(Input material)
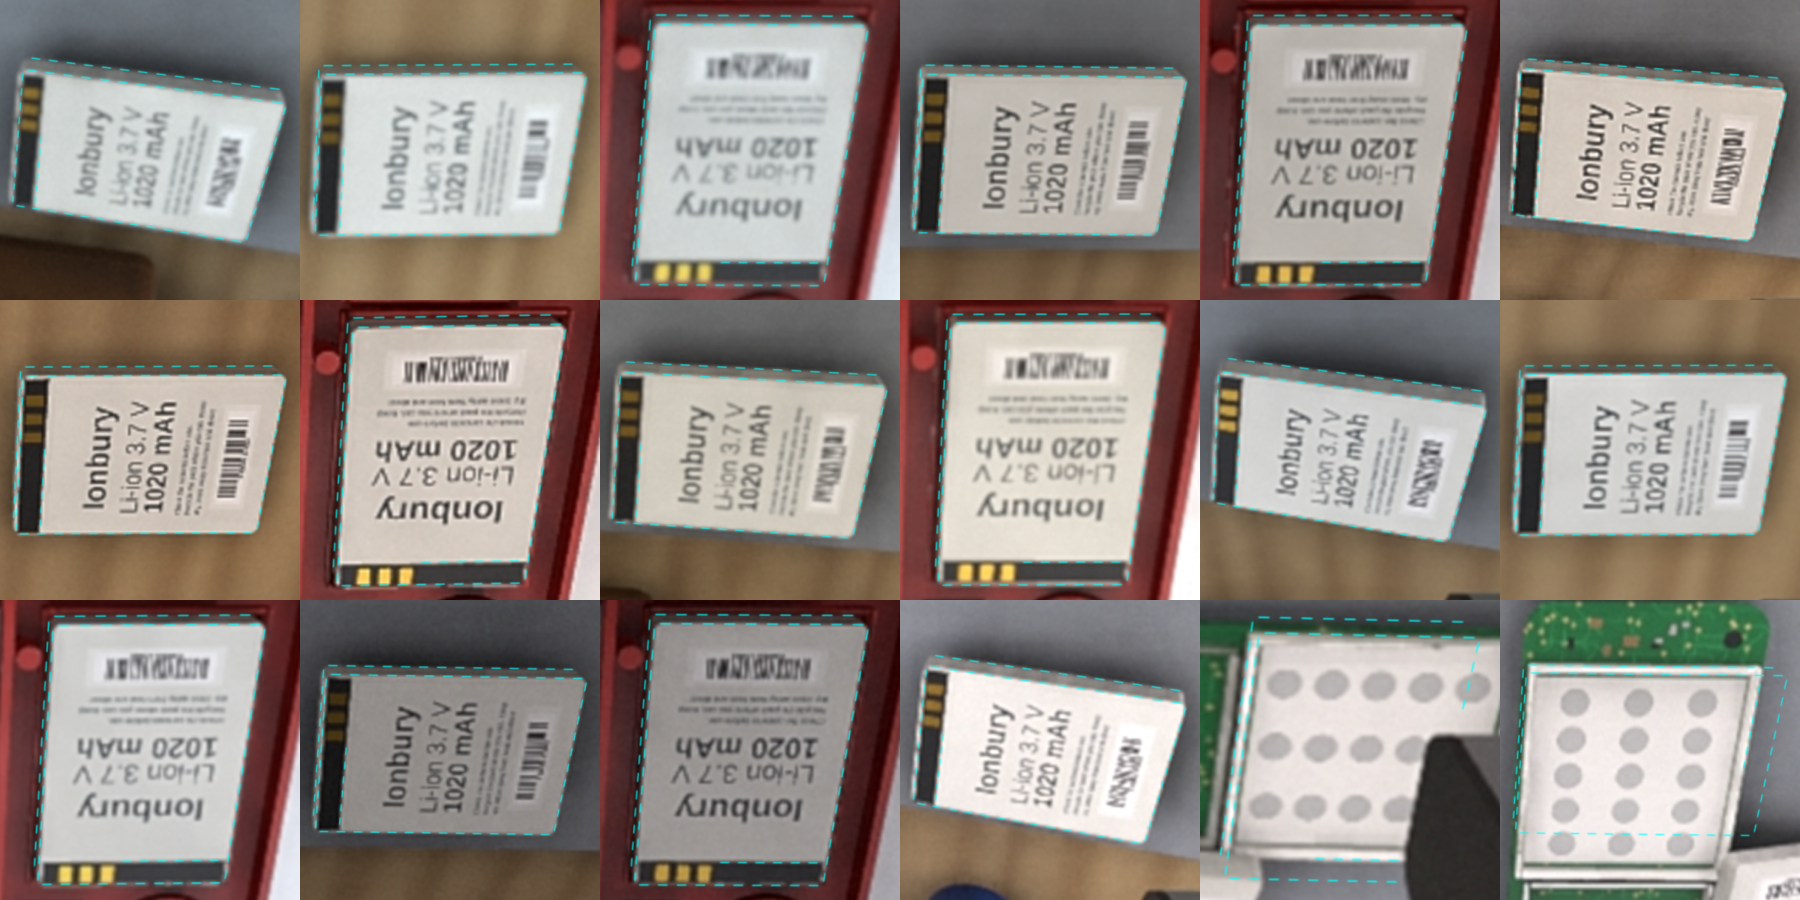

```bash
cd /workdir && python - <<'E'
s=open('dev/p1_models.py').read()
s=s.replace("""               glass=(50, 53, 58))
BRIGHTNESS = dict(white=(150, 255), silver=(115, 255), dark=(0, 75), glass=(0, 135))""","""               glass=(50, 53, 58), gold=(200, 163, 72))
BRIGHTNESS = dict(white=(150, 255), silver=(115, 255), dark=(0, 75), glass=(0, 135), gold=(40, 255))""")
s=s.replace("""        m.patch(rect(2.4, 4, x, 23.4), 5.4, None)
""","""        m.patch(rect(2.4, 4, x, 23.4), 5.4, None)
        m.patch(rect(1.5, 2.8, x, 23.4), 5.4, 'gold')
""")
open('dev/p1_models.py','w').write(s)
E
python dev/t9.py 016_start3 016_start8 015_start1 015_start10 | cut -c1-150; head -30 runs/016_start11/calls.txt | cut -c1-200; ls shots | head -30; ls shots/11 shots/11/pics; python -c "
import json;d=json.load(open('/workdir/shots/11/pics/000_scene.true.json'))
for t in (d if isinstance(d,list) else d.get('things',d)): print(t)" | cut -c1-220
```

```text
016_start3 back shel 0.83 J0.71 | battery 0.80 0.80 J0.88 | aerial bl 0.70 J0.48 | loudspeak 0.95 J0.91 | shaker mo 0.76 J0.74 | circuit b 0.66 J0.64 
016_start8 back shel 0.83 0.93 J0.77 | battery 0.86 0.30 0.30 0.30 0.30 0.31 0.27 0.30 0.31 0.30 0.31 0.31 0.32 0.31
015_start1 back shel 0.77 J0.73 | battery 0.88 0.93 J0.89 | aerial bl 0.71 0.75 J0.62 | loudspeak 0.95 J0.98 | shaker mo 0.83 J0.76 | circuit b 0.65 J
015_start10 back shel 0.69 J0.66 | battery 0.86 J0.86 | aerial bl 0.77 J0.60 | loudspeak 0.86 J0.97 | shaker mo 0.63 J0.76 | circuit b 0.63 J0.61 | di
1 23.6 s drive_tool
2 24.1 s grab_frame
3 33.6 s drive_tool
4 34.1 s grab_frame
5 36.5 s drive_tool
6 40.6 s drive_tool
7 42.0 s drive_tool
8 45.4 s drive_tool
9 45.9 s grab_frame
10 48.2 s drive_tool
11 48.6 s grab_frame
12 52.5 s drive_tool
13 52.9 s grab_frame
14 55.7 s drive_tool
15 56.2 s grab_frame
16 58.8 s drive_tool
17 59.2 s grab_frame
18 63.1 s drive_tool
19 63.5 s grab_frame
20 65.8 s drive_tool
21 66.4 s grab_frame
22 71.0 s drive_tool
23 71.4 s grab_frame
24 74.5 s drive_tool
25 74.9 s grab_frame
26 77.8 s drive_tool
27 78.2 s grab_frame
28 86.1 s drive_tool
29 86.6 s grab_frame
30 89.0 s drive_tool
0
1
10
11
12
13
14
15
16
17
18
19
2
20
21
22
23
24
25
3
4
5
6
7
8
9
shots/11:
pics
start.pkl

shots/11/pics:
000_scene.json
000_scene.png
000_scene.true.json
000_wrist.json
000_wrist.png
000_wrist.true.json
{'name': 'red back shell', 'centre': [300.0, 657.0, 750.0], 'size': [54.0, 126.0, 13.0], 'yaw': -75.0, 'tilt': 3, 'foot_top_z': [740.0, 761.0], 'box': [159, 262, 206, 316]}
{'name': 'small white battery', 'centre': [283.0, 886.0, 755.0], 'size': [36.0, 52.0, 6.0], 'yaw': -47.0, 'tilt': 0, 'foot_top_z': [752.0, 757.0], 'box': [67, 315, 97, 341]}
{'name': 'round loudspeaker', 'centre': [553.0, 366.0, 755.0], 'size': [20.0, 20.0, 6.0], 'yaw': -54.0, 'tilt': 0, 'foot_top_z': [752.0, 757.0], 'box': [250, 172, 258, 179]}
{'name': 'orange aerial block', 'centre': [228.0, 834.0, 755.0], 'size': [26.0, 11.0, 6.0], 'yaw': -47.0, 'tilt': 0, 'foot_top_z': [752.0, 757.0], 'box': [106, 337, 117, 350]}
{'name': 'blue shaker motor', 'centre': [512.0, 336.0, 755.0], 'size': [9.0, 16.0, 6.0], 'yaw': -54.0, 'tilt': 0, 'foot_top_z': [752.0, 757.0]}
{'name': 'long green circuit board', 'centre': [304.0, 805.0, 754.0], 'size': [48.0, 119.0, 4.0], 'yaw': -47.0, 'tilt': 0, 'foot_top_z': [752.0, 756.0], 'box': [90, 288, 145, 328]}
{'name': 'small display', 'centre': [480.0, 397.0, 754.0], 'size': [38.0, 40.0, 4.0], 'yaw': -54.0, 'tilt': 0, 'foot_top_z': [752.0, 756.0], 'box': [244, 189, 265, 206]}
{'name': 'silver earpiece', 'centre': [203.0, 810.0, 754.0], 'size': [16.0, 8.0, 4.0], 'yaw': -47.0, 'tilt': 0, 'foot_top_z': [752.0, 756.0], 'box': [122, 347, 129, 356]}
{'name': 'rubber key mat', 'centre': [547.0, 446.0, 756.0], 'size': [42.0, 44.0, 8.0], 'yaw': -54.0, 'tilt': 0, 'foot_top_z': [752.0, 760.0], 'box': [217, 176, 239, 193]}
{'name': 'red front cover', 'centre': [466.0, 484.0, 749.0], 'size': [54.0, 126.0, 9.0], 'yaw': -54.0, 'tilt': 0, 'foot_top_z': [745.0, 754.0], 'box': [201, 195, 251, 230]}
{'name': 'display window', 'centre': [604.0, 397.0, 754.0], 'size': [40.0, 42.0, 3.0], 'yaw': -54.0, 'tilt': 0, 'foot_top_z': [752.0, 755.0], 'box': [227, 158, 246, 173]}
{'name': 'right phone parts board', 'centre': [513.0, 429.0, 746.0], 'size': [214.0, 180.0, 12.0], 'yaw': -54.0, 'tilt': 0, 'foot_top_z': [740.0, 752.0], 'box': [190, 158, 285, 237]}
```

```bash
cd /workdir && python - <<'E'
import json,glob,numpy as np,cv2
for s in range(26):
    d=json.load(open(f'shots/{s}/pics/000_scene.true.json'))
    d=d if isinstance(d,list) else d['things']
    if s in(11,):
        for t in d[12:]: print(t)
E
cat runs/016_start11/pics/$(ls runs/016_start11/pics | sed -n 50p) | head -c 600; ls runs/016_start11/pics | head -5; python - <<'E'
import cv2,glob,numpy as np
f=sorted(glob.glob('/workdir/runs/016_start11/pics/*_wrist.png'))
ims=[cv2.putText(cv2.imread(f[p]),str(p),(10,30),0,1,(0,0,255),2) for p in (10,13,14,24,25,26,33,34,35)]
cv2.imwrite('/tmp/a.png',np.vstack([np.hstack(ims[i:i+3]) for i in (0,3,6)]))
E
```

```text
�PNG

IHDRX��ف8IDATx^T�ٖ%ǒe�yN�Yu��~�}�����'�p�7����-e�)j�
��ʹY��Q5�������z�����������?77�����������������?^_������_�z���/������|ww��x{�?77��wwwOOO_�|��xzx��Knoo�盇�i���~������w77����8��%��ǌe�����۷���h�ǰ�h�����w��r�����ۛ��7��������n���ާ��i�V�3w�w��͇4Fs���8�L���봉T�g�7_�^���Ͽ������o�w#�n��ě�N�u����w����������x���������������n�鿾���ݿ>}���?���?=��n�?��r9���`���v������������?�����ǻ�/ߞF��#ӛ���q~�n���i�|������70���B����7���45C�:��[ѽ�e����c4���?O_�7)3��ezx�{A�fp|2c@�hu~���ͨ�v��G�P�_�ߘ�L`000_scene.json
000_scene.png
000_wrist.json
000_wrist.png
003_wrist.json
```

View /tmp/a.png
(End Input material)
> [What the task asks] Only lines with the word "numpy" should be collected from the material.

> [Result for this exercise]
import json,glob,numpy as np,cv2
import cv2,glob,numpy as np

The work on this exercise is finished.